While there is a lot of information and bad media regarding heavy and binge drinking (and rightly so), the benefits of light to moderate drinking are worth taking note of. Interestingly, the French, who traditionally consume high cholesterol foods such as cheese, pastries and pates in high quantities, have the second lowest rate of heart disease in the world (Japanese have the lowest). The consumption of red wine in France is ranked higher than any other country, and while this is the case the French are not heavy drinkers they just consume in small quantities on a regular basis. Research suggests that the regular consumption of red wine helps to keep heart disease so low. Numerous studies from around the world have supported research findings from French population studies, suggesting that those who drink a little on a regular basis have the best health, particularly in relation to heart disease, even better than those who abstain from alcohol completely. So why is red wine so good for you?
Red wine contains over 50 phenolic compounds, also known as polyphenols. Polyphenols function as anti-oxidants which benefit the body in a number of ways including helping to prevent blood clotting, reducing thickening of the arterial walls and keeping the blood vessels ‘elastic’ under increased blood flow. All of these things ensure the blood flows freely (similar to the effects of aspirin) and this is why red wine is dubbed the ‘heart protector’.

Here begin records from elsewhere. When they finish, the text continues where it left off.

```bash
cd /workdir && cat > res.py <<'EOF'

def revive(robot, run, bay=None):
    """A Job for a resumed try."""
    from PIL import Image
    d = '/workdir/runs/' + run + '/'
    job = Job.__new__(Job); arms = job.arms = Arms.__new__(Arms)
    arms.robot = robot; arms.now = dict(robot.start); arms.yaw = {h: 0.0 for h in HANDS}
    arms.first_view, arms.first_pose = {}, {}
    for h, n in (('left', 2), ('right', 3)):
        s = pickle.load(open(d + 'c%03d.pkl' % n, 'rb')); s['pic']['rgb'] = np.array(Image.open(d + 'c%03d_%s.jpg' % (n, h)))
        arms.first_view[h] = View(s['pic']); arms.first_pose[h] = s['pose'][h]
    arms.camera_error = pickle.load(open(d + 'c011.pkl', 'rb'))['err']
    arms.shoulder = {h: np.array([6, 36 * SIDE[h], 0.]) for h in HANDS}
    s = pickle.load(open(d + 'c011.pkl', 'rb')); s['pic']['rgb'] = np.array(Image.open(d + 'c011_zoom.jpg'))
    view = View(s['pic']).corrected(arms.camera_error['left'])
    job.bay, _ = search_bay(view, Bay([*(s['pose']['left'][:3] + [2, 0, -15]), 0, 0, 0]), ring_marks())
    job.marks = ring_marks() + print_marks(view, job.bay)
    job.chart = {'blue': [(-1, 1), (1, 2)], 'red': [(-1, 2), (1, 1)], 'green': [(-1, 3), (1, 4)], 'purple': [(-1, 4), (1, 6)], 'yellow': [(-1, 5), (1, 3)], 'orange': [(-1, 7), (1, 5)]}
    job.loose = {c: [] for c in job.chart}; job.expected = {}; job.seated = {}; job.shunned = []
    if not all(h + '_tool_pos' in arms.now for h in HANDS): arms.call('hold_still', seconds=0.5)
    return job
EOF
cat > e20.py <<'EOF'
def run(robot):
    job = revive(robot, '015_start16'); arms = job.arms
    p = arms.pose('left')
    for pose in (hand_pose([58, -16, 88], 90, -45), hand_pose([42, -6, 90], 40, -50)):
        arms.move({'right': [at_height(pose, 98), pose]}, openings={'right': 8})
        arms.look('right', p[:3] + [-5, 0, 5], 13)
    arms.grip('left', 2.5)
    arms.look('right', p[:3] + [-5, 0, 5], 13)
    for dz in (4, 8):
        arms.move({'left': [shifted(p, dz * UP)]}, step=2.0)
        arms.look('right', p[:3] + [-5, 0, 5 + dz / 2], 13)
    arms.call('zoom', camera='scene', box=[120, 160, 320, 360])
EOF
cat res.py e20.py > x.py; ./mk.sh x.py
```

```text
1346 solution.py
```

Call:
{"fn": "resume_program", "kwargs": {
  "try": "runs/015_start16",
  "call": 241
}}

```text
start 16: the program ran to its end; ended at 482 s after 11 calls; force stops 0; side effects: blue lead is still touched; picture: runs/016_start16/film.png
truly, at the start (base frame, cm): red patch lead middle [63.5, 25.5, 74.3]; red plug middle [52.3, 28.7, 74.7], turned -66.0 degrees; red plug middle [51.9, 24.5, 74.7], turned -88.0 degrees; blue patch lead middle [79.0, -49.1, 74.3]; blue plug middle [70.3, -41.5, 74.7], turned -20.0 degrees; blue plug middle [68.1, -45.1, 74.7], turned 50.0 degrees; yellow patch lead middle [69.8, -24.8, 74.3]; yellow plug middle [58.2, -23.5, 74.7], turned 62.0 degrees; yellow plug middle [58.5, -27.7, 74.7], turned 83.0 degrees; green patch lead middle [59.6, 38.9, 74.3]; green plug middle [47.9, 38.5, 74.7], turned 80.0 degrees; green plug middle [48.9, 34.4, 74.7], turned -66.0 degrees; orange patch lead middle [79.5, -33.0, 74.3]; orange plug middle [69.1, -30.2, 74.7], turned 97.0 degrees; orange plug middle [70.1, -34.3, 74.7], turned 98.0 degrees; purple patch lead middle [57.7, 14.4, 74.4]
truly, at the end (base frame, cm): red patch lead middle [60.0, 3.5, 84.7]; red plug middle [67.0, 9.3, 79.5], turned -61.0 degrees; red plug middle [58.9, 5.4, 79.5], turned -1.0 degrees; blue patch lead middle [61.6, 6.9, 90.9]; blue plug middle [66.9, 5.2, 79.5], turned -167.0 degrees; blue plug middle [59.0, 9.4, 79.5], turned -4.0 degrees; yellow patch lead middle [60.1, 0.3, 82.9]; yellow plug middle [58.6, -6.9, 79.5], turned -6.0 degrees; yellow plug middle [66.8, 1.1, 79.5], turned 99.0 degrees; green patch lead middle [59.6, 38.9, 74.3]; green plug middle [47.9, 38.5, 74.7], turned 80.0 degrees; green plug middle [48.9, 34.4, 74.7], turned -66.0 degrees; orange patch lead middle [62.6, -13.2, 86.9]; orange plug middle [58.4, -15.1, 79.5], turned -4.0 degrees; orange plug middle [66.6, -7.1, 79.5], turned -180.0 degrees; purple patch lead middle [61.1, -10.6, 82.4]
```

In addition to the protective effects red wine provides the heart, red wine consumption has other health benefits:
A study from the University of Missouri-Columbia found that red wine has anti-microbial properties which help to destroy harmful food-borne microbials that cause ulcers, and yet do not harm the naturally good bacteria found in our intestinal tract. The synergistic effect of organic acids (malic and tartaric acid), ethanol and the low PH is believed to give red wine it’s anti-microbial properties.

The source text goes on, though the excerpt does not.